Les partenaires P1 et P4 ont identifié les principaux antigènes impliqués dans la GEM au cours des dernières années. Concernant ce projet, P1 et ses collaborateurs ont découvert PLA2R1 et THSD7A comme deux autoantigènes majeurs, avec des anticorps circulants chez 70% et 3% des patients (NEJM 2009&2014, 2 brevets).
Sur le plan clinique, ces découvertes ont un impact majeur sur le diagnostic et le suivi des patients, avec la licence des brevets par une société allemande et des tests commerciaux développés en partenariat avec P1. Ces tests sont disponibles sur le marché mondial et utilisés à l'hôpital pour détecter les autoanticorps anti-PLA2R1 et anti-THSD7A (https://www.pla2r.com).
P1 et P4 ont récemment montré que les sérums de patients au diagnostic contiennent une diversité d'autoanticorps ciblant de multiples épitopes dans PLA2R1 et THSD7A. La nature des autoanticorps est associée à l'évolution de la GEM et la réponse au traitement, et résulte probablement d'un mécanisme d'étalement épitopique (JASN, 2016&2018, données non publiées et brevets).
Le projet AirMN propose d'analyser en détail la dynamique de la réponse autoimmune dans les GEM associées à PLA2R1 et THSD7A "à l'envers", depuis les phases de la maladie active aux premiers événements moléculaires qui pourraient être associés à la rupture de la tolérance immunitaire.
Le consortium comprend 4 partenaires français de Sophia Antipolis, Marseille et Paris.

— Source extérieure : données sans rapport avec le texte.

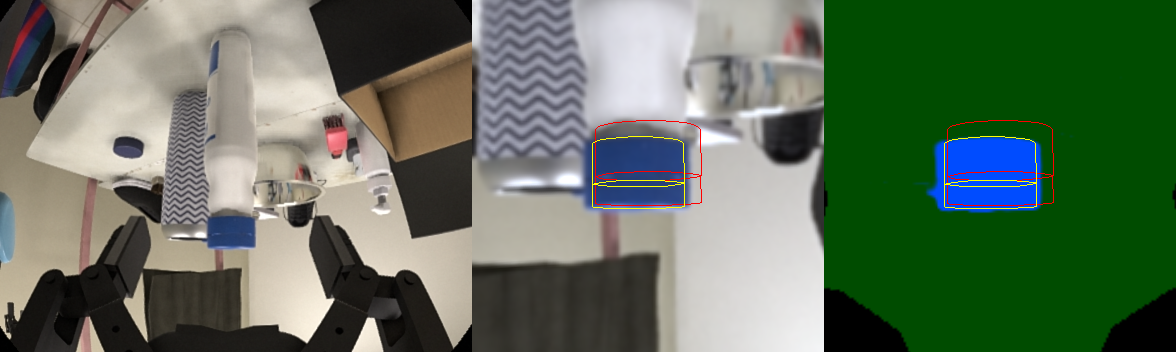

P1 et P4 ont des compétences complémentaires en biochimie, immunologie et investigation clinique. Grâce à leurs réseaux de cliniciens, le projet bénéficiera d'un accès rapide à plusieurs cohortes au cours des phases précoces et actives de la maladie. P2 fournira une expertise clé dans la production recombinante à haut débit des antigènes et des anticorps et P3 une expertise en biologie structurale. Tous les partenaires ont déjà travaillé ensemble. Le projet bénéficiera aussi d'un accès à des plateformes de pointe grâce aux laboratoires de P1, P2 et P3.
Le projet est divisé en 2 parties:
WP1. Au cours de la GEM active, nous identifierons le portefeuille d'épitopes moléculaires et les autoanticorps associés par des technologies à haut débit (criblage de bibliothèque de mutants PLA2R1/THSD7A et de banque de bacteriophages exprimant les fragments scFv des anticorps, analyse en cellule unique du répertoire des cellules B), jusqu'à la résolution atomique des complexes immuns.
WP2. Au cours de la phase asymptomatique, nous déterminerons le profil des anticorps dans des sérums de patients prélevés avant le diagnostic. Nous testerons enfin l'hypothèse selon laquelle l'origine de la GEM associée à PLA2R1 et THSD7A est associée à des modifications post-traductionnelles (PTMs) spécifiques des autoantigènes.
Nos travaux devraient conduire à une meilleure compréhension de la dynamique de la réponse autoimmune, qui est un élément clé de la physiopathologie de la GEM. Nous espérons apporter de nouvelles connaissances sur les mécanismes d'initiation et de maturation, les PTMs des antigènes et la nature moléculaire des complexes anticorps-antigènes. Nos travaux pourraient s'appliquer à d'autres maladies auto-immunes. Nos données pourraient conduire à l'identification de nouvelles stratégies pour mieux diagnostiquer les patients et développer des thérapies innovantes basées sur l'identification des épitopes.

Coordination du projet

Gerard Lambeau (Institut de pharmacologie moléculaire et cellulaire)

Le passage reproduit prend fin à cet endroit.